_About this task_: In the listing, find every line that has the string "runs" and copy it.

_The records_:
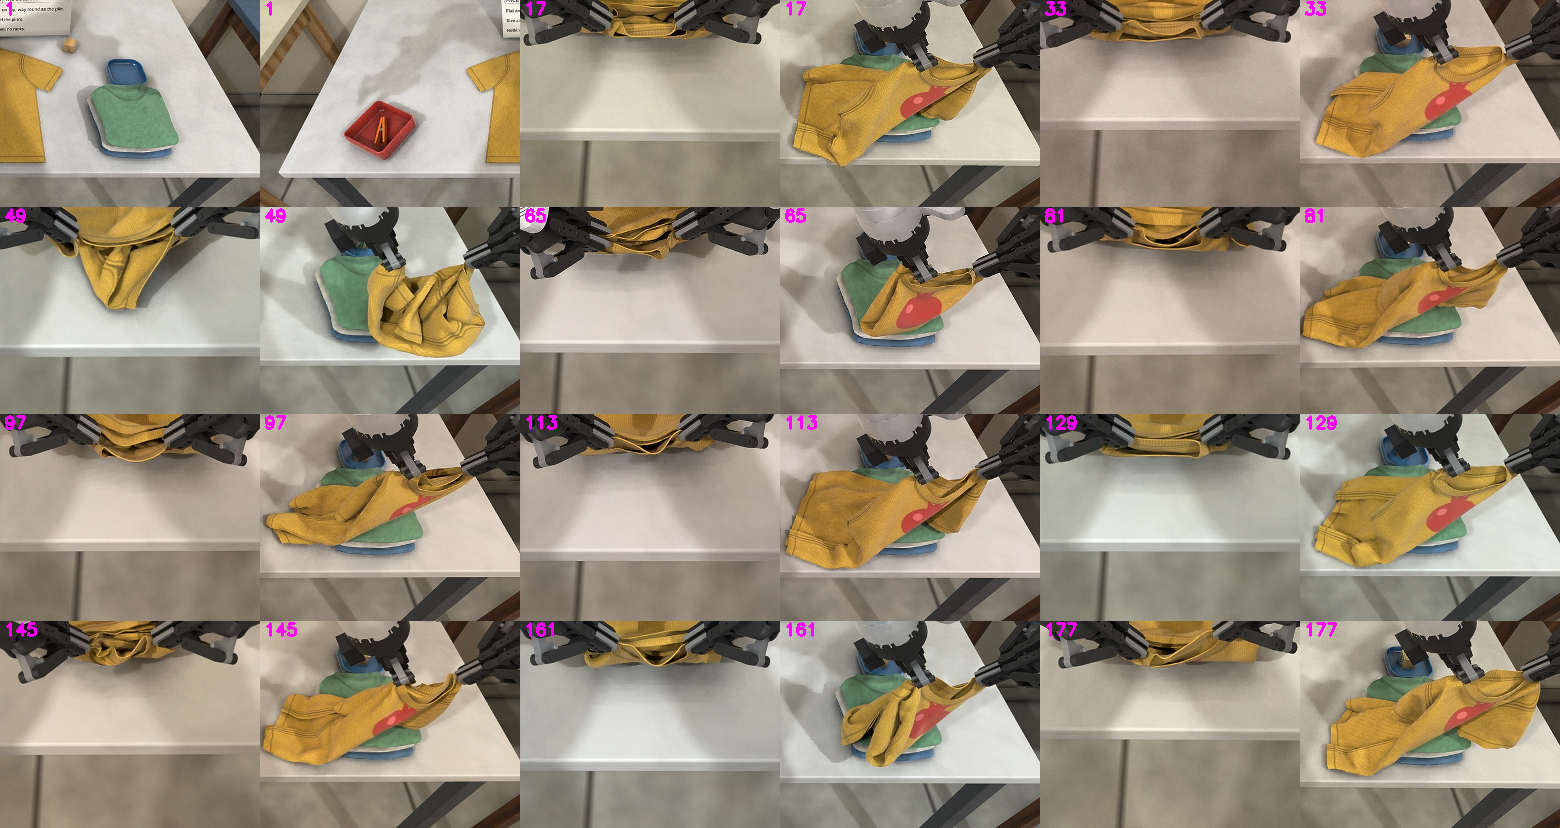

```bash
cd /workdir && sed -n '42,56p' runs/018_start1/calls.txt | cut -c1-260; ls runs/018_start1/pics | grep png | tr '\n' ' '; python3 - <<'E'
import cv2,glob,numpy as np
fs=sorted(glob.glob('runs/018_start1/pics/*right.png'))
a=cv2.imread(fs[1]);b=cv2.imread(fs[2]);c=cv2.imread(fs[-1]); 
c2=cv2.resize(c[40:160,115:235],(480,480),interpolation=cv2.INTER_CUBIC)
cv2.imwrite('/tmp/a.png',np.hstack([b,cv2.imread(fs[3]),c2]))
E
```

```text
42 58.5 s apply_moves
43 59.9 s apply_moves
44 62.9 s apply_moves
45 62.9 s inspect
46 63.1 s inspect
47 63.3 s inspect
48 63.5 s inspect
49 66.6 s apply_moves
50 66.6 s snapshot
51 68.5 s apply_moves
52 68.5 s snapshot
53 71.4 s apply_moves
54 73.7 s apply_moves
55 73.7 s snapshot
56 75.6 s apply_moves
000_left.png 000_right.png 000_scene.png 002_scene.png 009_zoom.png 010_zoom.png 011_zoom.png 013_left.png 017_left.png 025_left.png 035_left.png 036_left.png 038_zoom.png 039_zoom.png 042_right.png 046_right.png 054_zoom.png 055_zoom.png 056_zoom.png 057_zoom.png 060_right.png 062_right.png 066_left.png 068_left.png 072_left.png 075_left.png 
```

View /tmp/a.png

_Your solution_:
cd /workdir && sed -n '42,56p' runs/018_start1/calls.txt | cut -c1-260; ls runs/018_start1/pics | grep png | tr '\n' ' '; python3 - <<'E'
fs=sorted(glob.glob('runs/018_start1/pics/*right.png'))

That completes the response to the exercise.